WHITE HOUSE FUMES OVER RUSSIA RELEASE OF CLOSED DOOR MEETING PHOTOS
WASHINGTON— Donald Trump’s administration was left redfaced Thursday after the Kremlin surprised it by releasing pictures of a closed-door meeting between the US president and Russia’s top diplomat.
The images—issued by the Russian state news agency TASS and published by much of the global media—showed a grinning Trump shaking hands with Sergei Lavrov and the Russian ambassador in Washington, Sergei Kislyak, during an Oval Office meeting.
That meeting was already being seen as a major diplomatic coup for the Kremlin, a red carpet welcome just months after being hit with US sanctions for meddling in the 2016 presidential election.
Veteran diplomats questioned why Trump agreed to host the Russians—a rare honor for nonheads of state, much less for those at the center of major US political scandal.

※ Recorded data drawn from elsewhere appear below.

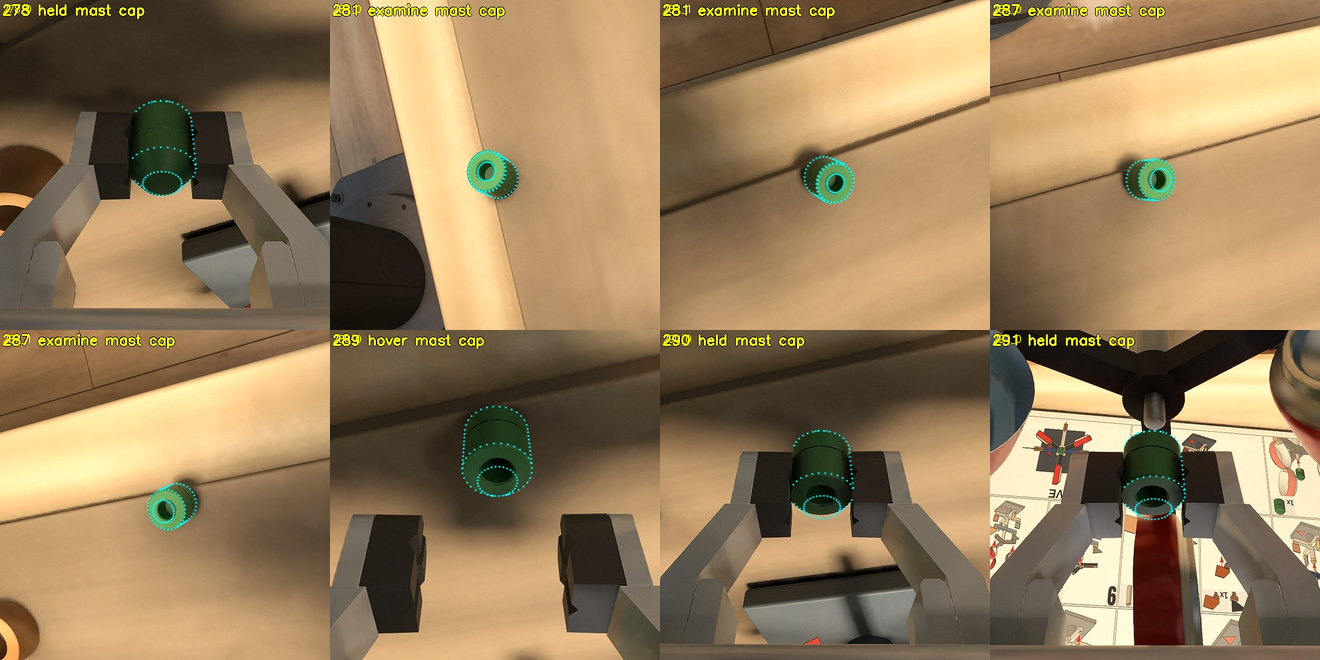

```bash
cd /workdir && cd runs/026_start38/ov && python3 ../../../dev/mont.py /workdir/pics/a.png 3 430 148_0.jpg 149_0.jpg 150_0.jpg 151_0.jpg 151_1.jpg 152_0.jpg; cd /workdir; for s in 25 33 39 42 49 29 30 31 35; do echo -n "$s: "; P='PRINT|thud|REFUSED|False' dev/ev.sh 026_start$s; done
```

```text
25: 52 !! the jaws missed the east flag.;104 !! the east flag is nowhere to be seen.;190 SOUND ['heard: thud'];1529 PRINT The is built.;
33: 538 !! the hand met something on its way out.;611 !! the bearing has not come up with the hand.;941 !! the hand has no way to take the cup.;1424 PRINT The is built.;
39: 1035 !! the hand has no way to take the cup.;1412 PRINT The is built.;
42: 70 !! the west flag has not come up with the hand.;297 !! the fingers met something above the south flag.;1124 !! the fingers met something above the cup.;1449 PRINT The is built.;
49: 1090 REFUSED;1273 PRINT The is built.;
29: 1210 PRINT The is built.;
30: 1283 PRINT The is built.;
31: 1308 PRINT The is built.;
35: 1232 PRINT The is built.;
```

US administrations often treat Oval Office meetings as a type of currency, dangling the prospect of a high-profile sitdown to gain leverage.
But the emergence of photos compounded the perception that Russia had won a diplomatic victory and that the Trump White House was outmaneuvered.
“Congrats Kollegi (colleagues) at getting these photos! Huge coup,” said former US ambassador to Moscow Michael McFaul.
Publicly, the White House put on a brave face.
Trump “should be meeting with the foreign minister,” said White House spokesperson Sarah Huckabee Sanders, lambasting critics.
“For them to try to attack him for doing his job, maybe they should spend a little more time doing their jobs and we wouldn’t have all the problems that we do,” Huckabee said.
Privately, though, White House officials seethed at what they described as a breach of trust.
Officials said Vladimir Putin had requested for the meeting, a quid-pro-quo for his recent face-to-face with Secretary of State Rex Tillerson in Moscow.
The White House was told an official Russian photographer would be present, implying the images would be for historical record and not necessarily made public.
“Our official photographer and their official photographer were present, that’s it,” said one aide shortly after the meeting.
But when the images were published across the world via state media, the White House raged that Moscow had misled them.
Two officials admitted they were not told that the images would be made public.